Ein riesiger Spielplatz   

Obwohl schon der Abstecher nach Paris auf die Modenschau viele Freiheiten bot und die Party-Location samt Außenanlagen üppig ausgefallen ist, setzt IO Interactive mit der zweiten Episode noch einen drauf und präsentiert das bisher größte Areal der gesamten Hitman-Reihe. Im Mittelpunkt steht zwar erneut ein riesiges Anwesen mit mehreren Gebäuden, Außenbereichen und Stockwerken, doch abseits dieser durch Mauern und Wachen gesicherten Anlage gibt es noch so viel mehr zu sehen und zu entdecken. Die Dänen haben hier tatsächlich eine kleine Stadt erschaffen, die mit vielen verwinkelten Gassen, der Kanalisation sowie einem Marktplatz samt Strandpromenade, Kirche und Friedhof zur Erkundung einlädt.
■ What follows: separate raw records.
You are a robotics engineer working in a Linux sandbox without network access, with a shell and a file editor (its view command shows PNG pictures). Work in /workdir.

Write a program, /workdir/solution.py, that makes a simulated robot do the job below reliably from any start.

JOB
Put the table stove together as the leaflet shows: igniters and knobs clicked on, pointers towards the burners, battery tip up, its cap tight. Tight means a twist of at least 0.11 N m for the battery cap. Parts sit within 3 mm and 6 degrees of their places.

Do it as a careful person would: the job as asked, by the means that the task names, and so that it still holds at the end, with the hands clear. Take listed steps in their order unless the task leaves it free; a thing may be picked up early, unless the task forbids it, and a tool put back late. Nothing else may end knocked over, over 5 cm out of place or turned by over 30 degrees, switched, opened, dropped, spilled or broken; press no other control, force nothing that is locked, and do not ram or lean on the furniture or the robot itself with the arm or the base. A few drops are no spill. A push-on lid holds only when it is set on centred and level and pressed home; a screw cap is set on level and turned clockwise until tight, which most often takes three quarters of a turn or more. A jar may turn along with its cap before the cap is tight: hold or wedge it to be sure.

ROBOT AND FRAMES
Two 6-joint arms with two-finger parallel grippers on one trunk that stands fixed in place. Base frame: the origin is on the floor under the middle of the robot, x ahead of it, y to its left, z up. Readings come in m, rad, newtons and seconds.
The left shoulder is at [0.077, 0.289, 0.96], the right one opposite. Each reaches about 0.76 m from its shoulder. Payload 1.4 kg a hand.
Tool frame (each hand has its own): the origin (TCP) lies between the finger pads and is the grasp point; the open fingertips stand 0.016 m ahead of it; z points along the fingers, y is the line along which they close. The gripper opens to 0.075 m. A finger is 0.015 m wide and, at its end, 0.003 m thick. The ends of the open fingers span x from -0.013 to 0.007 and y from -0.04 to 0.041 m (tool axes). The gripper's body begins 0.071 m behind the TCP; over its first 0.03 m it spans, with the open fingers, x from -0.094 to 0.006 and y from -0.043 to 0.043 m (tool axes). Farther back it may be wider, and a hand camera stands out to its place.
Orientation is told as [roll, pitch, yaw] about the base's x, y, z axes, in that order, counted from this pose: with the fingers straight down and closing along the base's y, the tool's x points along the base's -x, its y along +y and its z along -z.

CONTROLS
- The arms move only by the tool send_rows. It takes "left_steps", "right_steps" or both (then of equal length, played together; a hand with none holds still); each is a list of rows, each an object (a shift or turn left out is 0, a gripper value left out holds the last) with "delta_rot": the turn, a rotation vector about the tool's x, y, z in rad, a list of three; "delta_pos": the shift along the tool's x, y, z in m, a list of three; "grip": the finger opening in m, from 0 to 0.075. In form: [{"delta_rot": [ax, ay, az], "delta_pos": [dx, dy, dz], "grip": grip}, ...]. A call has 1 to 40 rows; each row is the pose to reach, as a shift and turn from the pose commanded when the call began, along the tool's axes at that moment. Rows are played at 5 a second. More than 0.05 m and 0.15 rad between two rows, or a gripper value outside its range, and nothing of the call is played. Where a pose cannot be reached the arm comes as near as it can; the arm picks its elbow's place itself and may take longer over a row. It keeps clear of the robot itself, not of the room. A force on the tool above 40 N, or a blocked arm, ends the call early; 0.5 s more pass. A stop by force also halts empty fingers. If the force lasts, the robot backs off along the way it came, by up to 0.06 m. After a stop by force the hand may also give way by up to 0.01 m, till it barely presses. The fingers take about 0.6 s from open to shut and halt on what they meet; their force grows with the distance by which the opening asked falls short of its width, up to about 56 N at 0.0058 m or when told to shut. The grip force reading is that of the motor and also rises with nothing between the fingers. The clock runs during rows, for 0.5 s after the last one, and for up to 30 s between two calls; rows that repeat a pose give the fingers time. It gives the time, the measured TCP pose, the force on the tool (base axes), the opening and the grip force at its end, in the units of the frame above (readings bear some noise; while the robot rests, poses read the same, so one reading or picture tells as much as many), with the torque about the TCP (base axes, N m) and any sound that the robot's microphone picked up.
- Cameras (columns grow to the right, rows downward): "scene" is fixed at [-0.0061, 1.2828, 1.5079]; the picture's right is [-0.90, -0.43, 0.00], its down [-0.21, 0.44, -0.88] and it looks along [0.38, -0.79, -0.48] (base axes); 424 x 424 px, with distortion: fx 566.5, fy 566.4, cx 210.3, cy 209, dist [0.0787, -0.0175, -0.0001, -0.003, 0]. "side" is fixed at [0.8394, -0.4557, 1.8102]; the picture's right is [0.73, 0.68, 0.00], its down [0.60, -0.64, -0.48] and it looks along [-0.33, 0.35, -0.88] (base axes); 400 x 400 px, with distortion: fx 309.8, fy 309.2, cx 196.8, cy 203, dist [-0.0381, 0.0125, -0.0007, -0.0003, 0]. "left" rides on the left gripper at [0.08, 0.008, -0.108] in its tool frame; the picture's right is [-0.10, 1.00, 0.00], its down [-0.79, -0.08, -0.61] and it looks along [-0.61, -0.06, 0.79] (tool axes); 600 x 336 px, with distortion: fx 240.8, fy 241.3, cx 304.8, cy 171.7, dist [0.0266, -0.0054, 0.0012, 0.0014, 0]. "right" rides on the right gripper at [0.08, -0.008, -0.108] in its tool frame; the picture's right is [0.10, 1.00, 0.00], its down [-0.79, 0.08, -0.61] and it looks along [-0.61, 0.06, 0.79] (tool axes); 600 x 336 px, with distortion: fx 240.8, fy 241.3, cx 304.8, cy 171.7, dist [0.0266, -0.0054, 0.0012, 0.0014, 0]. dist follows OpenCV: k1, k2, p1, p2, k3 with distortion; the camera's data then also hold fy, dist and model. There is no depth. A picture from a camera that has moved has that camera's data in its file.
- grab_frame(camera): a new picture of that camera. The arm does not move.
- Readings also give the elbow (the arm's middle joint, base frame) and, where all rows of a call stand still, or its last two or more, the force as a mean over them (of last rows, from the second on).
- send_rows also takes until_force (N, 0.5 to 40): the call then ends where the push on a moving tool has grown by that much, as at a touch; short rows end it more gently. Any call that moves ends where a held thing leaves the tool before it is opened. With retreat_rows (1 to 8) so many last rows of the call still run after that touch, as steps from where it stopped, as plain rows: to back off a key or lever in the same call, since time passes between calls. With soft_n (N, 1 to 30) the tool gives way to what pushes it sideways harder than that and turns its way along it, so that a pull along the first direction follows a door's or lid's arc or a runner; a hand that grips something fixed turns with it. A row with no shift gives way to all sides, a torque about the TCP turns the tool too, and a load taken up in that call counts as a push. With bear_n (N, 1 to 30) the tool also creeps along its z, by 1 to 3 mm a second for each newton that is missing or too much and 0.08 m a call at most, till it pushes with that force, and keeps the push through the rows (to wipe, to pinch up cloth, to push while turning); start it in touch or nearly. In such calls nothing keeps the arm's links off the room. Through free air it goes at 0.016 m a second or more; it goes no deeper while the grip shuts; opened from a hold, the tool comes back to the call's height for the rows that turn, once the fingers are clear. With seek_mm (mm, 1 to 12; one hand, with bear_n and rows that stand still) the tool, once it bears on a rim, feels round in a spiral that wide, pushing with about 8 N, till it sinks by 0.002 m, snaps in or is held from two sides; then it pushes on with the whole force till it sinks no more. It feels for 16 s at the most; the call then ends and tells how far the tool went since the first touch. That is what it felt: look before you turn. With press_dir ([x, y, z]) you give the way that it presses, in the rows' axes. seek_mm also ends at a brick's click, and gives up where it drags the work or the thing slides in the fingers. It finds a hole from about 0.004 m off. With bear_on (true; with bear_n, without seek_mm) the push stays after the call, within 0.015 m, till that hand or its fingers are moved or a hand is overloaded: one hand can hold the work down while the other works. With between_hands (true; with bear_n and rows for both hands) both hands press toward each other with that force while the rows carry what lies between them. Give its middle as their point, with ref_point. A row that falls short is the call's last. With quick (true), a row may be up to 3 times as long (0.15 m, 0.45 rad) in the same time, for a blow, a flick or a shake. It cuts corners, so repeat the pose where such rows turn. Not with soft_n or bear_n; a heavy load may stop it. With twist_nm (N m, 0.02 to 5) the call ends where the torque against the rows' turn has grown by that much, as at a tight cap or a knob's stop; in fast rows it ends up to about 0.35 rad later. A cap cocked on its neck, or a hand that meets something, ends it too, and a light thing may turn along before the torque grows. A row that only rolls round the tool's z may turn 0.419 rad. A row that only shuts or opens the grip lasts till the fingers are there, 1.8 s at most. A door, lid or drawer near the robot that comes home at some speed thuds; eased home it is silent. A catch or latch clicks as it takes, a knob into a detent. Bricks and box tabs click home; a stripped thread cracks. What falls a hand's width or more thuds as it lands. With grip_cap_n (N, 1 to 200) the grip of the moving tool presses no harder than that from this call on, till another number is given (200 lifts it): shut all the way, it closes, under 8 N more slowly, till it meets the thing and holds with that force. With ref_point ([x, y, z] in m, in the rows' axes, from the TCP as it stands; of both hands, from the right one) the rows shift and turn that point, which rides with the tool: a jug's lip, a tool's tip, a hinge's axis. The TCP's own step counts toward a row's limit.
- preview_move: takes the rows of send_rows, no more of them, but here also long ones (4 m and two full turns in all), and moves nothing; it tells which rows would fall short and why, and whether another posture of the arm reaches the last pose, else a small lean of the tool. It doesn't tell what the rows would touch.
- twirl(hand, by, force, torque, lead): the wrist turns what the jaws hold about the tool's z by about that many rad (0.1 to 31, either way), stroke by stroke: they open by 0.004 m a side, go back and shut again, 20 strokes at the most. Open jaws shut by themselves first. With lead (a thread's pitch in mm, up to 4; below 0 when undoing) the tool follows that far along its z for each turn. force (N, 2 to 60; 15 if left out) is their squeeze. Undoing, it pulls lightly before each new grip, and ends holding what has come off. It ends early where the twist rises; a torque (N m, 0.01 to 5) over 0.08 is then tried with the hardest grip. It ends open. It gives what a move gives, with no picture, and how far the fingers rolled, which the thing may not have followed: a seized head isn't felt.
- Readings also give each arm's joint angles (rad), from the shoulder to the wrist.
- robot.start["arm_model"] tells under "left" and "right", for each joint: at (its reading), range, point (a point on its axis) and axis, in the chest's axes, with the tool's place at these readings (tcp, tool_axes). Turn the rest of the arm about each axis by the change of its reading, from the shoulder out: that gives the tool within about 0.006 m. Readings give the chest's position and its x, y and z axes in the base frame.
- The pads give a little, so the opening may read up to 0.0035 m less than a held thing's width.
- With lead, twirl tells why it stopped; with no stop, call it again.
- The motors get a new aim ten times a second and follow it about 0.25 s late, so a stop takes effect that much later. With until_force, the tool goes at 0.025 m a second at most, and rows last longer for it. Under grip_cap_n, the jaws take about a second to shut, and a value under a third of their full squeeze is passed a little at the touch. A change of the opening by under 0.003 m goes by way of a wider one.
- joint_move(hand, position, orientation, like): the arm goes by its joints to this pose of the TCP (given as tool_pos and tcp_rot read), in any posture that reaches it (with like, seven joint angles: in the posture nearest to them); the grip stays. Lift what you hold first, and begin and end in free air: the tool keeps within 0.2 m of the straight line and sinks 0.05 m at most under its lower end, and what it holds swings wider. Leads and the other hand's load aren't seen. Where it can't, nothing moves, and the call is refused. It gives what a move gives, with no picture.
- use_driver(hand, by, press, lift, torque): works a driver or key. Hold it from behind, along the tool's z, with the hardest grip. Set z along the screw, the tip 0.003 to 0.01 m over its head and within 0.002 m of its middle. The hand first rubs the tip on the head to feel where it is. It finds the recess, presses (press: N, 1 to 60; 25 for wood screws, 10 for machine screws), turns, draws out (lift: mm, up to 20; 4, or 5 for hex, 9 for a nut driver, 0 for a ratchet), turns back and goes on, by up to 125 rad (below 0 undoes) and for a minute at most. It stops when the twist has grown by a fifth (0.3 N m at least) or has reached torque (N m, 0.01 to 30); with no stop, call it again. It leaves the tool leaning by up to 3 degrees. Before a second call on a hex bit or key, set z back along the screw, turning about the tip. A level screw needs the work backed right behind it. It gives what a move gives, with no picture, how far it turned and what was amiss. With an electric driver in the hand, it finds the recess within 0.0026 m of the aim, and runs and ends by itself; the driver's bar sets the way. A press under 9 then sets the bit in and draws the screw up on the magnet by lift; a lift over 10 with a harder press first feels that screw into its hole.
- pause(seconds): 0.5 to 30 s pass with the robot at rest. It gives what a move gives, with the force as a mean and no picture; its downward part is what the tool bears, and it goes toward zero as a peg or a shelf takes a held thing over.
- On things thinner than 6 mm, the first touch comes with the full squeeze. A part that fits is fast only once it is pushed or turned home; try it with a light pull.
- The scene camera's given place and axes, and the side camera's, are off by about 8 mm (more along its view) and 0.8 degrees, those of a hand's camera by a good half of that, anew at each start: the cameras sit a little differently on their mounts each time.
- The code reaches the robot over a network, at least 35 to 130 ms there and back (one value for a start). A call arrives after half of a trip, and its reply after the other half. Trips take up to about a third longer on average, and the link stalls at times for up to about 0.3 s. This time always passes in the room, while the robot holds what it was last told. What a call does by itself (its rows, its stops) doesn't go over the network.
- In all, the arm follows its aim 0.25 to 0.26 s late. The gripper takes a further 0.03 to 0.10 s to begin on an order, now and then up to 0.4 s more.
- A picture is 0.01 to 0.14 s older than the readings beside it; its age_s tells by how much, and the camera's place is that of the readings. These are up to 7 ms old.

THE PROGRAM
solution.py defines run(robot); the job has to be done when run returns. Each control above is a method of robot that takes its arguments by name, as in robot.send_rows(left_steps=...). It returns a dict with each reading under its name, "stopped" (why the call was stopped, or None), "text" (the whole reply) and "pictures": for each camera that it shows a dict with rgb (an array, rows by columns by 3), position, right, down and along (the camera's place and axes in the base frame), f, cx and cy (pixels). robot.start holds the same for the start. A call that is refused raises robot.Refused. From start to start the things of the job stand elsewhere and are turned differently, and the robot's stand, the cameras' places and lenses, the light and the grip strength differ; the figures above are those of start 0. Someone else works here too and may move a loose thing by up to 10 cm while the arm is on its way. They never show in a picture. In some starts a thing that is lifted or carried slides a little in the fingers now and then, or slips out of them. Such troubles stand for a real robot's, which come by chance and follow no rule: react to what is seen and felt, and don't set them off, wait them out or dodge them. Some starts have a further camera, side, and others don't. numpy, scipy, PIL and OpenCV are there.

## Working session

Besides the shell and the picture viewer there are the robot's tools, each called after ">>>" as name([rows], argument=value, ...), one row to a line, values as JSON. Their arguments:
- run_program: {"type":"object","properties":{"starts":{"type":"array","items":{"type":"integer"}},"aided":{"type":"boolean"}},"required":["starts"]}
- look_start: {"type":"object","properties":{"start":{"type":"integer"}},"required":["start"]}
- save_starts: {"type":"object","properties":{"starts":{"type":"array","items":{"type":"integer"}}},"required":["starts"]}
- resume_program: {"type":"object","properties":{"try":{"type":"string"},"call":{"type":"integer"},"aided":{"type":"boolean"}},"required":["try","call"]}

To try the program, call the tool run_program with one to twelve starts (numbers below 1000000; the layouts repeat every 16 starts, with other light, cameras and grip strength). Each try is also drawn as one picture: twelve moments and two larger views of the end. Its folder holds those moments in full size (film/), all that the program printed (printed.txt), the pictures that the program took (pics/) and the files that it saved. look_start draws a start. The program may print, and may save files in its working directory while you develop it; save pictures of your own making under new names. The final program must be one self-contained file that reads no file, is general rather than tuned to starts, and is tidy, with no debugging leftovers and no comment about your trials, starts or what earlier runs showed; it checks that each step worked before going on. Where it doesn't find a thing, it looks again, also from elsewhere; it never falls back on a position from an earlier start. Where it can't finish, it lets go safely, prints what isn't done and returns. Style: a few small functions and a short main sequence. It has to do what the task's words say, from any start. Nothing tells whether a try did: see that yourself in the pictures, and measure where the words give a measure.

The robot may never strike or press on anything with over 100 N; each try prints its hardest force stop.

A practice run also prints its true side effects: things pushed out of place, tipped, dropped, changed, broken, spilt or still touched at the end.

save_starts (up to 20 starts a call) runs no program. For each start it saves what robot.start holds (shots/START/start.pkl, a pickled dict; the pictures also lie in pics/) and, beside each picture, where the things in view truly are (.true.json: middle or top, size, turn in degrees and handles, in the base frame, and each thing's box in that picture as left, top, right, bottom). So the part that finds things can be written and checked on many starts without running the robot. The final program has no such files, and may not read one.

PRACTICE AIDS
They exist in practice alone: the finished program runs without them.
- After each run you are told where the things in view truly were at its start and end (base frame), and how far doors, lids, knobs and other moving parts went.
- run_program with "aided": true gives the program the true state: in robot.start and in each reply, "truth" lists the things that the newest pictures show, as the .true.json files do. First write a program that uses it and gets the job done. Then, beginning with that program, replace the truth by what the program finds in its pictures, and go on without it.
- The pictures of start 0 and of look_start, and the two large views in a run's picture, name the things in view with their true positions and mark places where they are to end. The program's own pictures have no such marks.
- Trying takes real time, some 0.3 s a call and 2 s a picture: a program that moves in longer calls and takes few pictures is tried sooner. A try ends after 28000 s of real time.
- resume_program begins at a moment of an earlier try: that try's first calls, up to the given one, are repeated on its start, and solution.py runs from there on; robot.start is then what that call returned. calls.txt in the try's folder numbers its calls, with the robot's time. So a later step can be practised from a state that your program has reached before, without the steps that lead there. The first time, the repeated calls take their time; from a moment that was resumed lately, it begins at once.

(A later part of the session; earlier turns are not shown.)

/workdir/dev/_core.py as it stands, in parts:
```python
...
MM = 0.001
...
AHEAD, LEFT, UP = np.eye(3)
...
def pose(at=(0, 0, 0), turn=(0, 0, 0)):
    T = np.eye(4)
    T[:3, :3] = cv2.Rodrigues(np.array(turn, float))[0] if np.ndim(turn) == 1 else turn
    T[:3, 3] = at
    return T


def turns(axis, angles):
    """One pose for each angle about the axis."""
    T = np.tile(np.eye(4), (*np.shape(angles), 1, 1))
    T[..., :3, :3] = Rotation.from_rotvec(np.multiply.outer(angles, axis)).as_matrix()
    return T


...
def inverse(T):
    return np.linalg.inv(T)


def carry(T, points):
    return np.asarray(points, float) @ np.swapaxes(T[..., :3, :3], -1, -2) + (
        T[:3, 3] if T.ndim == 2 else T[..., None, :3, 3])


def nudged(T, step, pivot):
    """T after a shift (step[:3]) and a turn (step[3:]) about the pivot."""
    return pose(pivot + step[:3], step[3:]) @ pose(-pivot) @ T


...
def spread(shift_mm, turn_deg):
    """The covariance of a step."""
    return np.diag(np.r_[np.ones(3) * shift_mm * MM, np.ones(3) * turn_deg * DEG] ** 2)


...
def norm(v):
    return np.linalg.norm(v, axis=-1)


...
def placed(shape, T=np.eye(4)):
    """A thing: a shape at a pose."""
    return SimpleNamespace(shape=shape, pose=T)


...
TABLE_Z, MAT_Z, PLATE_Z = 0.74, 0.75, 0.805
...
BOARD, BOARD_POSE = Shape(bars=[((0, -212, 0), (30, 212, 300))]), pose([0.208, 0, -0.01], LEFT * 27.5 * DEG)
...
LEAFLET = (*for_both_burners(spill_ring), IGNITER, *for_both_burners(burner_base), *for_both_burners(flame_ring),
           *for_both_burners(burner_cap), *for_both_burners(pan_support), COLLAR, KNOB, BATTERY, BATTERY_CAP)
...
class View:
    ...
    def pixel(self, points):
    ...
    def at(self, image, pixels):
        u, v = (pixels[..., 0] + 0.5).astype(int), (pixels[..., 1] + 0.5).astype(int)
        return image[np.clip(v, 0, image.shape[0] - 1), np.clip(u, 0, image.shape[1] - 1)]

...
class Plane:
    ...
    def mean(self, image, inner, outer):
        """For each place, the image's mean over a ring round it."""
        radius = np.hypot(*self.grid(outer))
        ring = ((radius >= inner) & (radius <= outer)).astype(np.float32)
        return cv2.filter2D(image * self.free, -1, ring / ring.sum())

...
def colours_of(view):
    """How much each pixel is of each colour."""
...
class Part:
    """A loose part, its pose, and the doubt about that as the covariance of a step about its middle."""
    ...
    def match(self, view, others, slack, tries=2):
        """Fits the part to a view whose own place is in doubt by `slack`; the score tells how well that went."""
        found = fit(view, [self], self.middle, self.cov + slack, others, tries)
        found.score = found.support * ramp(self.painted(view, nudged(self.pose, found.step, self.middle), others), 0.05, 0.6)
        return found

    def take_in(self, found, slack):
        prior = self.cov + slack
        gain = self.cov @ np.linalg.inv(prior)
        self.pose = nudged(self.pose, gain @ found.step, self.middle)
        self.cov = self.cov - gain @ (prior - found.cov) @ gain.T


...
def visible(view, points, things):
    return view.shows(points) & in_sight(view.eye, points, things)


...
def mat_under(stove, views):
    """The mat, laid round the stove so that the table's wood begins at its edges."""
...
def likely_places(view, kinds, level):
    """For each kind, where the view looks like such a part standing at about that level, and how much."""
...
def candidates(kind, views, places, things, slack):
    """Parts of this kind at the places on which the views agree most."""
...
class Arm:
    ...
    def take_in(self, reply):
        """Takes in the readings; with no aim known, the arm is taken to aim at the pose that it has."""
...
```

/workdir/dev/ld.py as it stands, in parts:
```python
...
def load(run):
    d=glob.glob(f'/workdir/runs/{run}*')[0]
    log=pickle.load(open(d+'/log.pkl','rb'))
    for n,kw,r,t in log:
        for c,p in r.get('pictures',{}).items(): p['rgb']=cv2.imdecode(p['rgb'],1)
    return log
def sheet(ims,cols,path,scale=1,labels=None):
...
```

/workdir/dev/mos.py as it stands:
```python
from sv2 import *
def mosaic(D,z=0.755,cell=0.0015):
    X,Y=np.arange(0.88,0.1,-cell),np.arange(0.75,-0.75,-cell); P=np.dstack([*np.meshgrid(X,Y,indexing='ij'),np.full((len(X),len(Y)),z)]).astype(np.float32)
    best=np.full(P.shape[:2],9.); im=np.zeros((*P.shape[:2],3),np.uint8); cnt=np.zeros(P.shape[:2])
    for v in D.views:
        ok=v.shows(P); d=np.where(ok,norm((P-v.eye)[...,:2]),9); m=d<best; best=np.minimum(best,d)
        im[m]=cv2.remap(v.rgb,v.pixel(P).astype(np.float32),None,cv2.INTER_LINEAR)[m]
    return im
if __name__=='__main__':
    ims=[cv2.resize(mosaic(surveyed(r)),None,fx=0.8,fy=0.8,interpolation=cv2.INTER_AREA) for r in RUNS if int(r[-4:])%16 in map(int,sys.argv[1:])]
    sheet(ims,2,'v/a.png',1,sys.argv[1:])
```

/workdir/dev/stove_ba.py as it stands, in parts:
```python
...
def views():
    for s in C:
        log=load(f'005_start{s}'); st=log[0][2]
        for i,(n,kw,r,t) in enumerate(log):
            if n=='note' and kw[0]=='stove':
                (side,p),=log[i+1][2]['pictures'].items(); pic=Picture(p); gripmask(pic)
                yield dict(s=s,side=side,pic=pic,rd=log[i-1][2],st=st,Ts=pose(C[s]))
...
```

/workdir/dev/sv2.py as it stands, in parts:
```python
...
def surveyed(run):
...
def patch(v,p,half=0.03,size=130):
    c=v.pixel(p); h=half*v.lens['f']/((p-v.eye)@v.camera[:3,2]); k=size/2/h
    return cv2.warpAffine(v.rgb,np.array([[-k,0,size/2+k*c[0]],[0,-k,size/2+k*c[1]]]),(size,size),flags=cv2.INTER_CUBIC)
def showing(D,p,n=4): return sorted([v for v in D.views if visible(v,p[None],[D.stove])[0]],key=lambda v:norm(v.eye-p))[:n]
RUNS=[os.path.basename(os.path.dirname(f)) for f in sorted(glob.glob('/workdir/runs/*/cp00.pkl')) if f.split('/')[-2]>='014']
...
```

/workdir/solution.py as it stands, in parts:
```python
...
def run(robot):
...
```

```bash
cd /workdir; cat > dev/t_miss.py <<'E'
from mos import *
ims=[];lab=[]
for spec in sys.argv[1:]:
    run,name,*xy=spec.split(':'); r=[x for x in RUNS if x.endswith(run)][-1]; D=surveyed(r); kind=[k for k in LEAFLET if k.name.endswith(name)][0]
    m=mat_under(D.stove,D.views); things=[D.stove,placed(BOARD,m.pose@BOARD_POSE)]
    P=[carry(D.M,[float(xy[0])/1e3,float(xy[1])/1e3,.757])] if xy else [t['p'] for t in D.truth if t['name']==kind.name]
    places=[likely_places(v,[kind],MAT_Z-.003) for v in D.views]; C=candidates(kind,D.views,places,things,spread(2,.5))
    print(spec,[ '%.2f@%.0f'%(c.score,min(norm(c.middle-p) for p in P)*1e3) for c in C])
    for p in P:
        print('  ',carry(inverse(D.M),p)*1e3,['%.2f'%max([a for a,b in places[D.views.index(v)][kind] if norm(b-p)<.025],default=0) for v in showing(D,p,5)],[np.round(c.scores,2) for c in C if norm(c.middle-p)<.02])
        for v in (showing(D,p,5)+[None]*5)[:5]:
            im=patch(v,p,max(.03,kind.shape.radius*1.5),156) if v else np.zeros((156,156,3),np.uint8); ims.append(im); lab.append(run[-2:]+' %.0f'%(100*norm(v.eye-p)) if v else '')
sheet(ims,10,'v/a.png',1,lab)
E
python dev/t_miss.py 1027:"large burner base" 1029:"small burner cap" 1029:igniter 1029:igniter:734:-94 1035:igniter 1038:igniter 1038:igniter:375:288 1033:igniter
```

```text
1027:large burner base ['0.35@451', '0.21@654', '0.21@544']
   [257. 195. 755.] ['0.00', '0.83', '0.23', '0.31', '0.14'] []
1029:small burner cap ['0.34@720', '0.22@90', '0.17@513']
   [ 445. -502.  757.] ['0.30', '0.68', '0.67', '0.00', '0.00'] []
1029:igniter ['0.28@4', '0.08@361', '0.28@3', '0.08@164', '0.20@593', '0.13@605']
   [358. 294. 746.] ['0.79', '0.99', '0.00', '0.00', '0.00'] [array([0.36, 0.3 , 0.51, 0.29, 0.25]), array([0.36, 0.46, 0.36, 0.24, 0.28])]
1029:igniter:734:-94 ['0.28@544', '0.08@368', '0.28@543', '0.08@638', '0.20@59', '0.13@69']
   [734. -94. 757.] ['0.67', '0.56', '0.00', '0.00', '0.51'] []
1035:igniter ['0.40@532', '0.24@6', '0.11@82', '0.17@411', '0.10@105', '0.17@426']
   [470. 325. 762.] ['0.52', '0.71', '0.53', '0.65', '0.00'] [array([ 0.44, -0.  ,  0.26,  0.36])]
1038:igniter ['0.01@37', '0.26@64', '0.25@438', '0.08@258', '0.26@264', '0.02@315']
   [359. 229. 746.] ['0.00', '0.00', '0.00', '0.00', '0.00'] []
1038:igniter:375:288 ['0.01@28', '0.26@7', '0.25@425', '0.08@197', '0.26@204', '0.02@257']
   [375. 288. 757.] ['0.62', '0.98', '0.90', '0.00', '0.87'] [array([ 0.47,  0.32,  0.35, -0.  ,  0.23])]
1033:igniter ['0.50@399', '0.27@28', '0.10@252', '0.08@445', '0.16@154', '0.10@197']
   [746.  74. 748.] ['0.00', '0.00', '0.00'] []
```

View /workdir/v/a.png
Dabei sind viele Häuser, Läden und Apartments nicht nur reine Fassade, sondern können mit gefundenen Schlüsseln oder dem rabiaten Einsatz der Brechstange sogar betreten werden. Dort findet man oft nicht nur nützliche Ausrüstung, sondern auch wertvolle Hinweise, alternative Verkleidungen oder es eröffnen sich völlig neue Wege, um ins Anwesen zu schleichen oder die Zielpersonen auszuschalten.

Warum nicht einfach mal durch die engen Gassen des gemütlichen Städtchen spazieren?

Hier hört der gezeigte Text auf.